Thursday, June 14, 2007

Mumbai / Bombay

Our final 4 nights in India were spent in Mumbai &, as in the rest of the country, the word "contrasts" sprang to mind. About a third of Mumbai's 16 million people live on the streets & we were confronted with the poverty even before we landed. We flew in over tens of 1000s of makeshift homes huddled around the runways in a higgledy-piggedly mass of wooden planks, corrugated iron & plastic sheeting. The taxi taking us into town sped us past mile after mile of shacks & tents piled up on the pavements, with people spilling out onto the rooves & the roads - washing, eating, sleeping wherever they could.

These economic migrants pour into Mumbai from all over India to live in unbelievable squalor while aspiring, no doubt, to a share of the amazing wealth produced in the city. 40% of India's Gross national Product is generated here, it's port handles half of the country's foreign trade & Bollywood, which is based there, is the world's biggest film industry. There's a lot of money sloshing around in Mumbai.

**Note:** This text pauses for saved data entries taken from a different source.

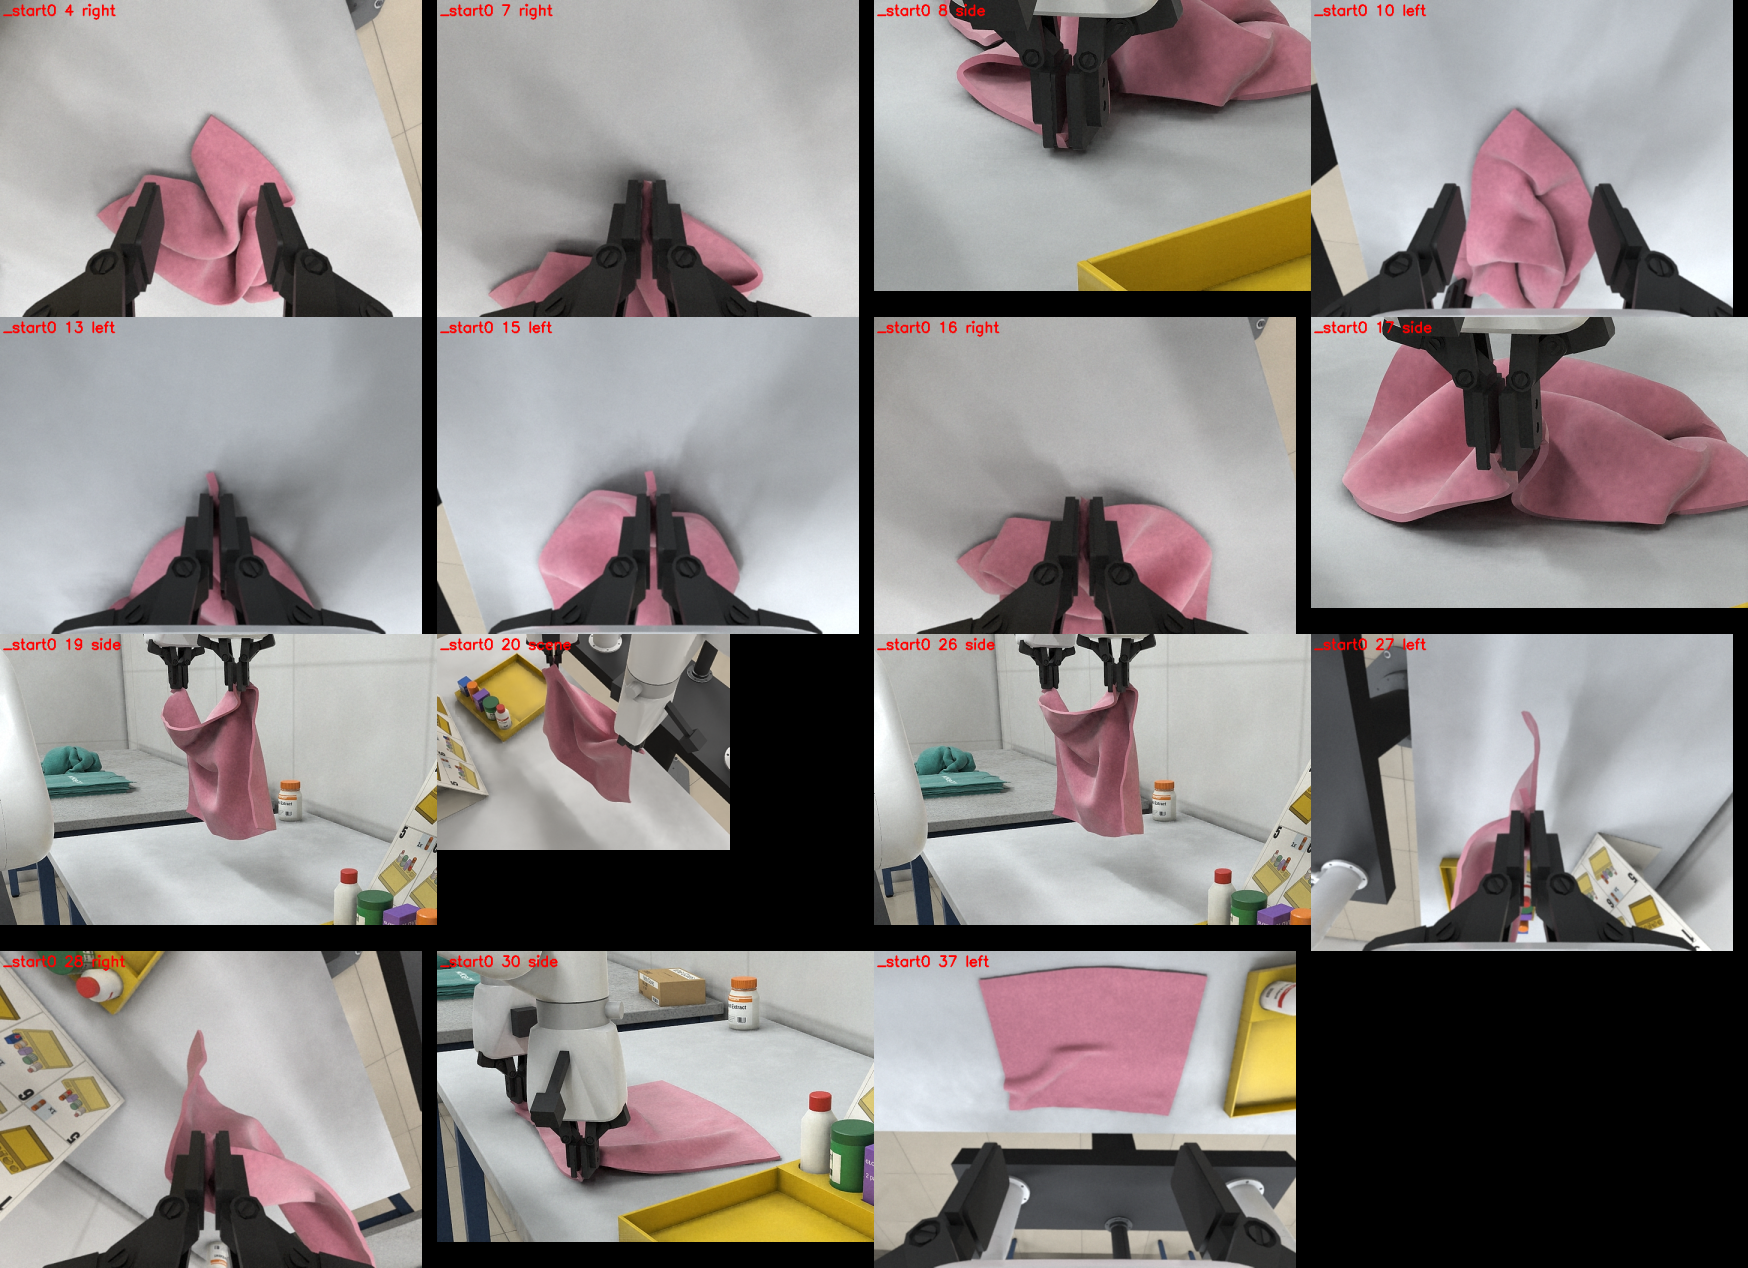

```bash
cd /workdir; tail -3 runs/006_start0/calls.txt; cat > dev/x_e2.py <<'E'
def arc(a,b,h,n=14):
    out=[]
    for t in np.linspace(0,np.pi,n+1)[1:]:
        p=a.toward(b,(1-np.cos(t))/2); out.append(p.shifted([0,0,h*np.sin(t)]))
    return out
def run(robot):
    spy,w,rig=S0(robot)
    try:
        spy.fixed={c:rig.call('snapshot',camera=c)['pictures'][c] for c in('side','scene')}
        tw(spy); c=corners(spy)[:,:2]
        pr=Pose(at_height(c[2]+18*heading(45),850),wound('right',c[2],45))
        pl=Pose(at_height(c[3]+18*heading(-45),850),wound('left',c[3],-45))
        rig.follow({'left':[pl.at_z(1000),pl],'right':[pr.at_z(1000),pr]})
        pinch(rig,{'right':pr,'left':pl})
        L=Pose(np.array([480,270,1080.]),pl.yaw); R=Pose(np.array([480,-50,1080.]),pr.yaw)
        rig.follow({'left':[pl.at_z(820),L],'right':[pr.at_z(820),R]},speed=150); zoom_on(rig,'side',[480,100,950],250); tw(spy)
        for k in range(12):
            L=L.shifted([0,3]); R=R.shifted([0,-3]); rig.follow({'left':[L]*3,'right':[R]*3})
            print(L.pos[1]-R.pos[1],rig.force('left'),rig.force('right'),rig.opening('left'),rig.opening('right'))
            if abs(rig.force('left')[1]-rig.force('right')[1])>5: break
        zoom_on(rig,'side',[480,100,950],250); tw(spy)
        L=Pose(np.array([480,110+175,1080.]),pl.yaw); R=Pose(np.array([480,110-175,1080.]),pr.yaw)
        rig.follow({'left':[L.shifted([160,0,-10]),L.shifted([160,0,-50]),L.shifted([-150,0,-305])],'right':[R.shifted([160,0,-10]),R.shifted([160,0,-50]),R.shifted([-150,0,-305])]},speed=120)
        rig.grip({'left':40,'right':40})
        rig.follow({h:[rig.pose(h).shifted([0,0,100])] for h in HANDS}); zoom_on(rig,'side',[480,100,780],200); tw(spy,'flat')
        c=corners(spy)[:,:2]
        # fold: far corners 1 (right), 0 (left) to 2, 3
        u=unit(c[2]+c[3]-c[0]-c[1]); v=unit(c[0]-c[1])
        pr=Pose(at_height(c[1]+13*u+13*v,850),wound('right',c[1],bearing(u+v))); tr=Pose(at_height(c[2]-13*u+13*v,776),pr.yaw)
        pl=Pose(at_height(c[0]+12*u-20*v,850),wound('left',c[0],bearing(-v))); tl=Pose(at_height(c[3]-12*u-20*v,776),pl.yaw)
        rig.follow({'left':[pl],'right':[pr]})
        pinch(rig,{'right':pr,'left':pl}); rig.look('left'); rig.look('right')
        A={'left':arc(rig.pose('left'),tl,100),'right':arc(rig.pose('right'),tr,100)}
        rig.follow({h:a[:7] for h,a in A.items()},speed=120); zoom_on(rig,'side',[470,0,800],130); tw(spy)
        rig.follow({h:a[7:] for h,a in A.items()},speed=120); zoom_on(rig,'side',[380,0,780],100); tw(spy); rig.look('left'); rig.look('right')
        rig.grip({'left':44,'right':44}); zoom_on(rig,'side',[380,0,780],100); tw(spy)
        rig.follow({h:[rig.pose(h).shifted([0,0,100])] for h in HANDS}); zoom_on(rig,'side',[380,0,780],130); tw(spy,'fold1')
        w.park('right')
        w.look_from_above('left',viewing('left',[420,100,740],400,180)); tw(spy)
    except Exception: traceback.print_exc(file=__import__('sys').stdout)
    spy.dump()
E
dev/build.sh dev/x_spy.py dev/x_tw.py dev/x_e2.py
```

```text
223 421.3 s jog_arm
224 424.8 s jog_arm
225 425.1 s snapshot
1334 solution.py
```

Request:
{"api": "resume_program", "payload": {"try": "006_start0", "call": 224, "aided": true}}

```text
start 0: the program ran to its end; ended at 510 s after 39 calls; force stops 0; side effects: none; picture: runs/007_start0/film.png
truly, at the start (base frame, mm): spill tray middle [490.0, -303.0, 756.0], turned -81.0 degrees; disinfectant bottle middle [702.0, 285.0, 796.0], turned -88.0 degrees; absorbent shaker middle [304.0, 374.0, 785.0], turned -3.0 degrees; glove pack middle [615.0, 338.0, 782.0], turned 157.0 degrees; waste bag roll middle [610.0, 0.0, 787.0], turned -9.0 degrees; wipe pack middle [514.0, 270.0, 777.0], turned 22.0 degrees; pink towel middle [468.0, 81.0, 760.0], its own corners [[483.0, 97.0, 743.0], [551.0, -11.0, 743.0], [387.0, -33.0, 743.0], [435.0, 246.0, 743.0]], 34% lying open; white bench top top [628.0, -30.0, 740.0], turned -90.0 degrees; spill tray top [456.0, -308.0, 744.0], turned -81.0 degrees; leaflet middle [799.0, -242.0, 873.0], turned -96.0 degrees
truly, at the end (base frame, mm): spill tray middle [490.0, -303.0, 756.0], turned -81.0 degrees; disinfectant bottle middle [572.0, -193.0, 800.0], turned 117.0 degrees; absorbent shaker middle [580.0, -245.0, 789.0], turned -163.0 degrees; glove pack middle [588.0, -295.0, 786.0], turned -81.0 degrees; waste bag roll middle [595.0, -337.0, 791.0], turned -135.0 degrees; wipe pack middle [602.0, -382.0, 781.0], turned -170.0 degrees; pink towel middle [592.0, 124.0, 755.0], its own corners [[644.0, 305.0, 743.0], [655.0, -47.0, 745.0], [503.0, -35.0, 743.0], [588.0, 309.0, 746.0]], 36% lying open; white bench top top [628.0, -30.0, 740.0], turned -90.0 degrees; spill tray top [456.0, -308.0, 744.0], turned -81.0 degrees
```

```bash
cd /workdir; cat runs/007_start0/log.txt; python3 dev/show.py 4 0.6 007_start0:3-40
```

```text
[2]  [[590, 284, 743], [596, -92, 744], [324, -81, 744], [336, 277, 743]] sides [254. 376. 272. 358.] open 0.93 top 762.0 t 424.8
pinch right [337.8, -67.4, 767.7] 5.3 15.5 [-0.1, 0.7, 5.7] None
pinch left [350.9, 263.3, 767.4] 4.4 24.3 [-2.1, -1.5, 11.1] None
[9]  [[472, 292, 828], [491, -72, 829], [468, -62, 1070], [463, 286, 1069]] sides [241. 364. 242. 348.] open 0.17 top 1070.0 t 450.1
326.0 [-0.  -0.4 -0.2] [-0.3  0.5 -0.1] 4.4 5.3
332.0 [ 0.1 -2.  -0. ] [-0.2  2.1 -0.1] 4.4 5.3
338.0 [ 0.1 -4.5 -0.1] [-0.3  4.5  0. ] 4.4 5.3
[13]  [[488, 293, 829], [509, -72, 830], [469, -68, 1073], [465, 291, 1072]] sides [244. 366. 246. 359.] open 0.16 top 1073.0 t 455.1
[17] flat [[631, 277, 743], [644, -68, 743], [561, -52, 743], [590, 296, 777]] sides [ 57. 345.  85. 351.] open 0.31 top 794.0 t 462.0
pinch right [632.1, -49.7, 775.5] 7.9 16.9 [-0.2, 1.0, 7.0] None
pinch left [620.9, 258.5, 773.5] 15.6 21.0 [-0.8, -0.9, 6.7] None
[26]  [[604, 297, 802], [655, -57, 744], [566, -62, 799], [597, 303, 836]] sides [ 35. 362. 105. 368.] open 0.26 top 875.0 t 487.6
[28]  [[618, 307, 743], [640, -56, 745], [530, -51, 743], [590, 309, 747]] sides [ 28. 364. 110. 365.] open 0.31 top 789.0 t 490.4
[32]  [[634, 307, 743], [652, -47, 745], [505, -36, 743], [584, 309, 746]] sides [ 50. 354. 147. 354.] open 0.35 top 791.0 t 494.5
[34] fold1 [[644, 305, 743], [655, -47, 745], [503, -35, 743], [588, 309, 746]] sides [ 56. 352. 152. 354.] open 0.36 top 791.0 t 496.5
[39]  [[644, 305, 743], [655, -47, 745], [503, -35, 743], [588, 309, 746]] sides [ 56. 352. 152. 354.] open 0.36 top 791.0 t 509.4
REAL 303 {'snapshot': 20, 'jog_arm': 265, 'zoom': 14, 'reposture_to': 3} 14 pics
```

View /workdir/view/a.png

Our top priority in the city was to get the 60 day visa we needed for our trip to Thailand - which the Thai consulate in Mumbai was unable to give us! As UK citizens we can visit Thailand for 30 days without a visa, so our plans have not come completely unstuck. We'll probably have to make a trip across the Cambodian border after a month & then re-enter Thailand to qualify for a further 30 days stay - we'll let you know how that works out! In the meantime, our brief, if unsuccessful, visit to the consulate left us with more time than we anticipated to explore Mumbai.

From our base in the leafy side streets of Colaba (just a stone's throw from India's most luxurious hotel, the Taj Mahal Hotel, where we managed to afford 1 very expensive lunch!) we visited the Prince of Wales museum, the Jahangir Art Gallery, the Gandhi Museum, the hanging Gardens on Malibar Hill & the Gateway of India. We walked from Naruman Point along Marine Drive which sweeps around Back Bay to Chowpatty beach & Malibar Point with wonderful views out over the Arabian Sea. We found a favourite haunt in the form of the 19th C Leopold Cafe on the Colaba Highway. We fought our way there day & night through the crowds swarming around the stalls that lined the pillared arcades all along the roadside. The masses finally drifted away only as midnight approached & the stallholders settled down to sleep on their trestle tables & in the doorways, along with the beggars & the street children.

Mumbai was hot, humid & busy but we enjoyed it nonetheless. Maybe we'd grown accustomed to the heat, the dirt & the chaos during our 3 months sojourn in India, maybe it's less of a culture shock to Western travellers than our starting point of New Delhi or maybe we were made tolerant by the knowledge that we only had a few more days to endure. Whatever the reason we found it a tolerable place to bid farewell to a country which had provoked many mixed feelings in us - & it was nice to see the city where Matthew had lived for 9 months.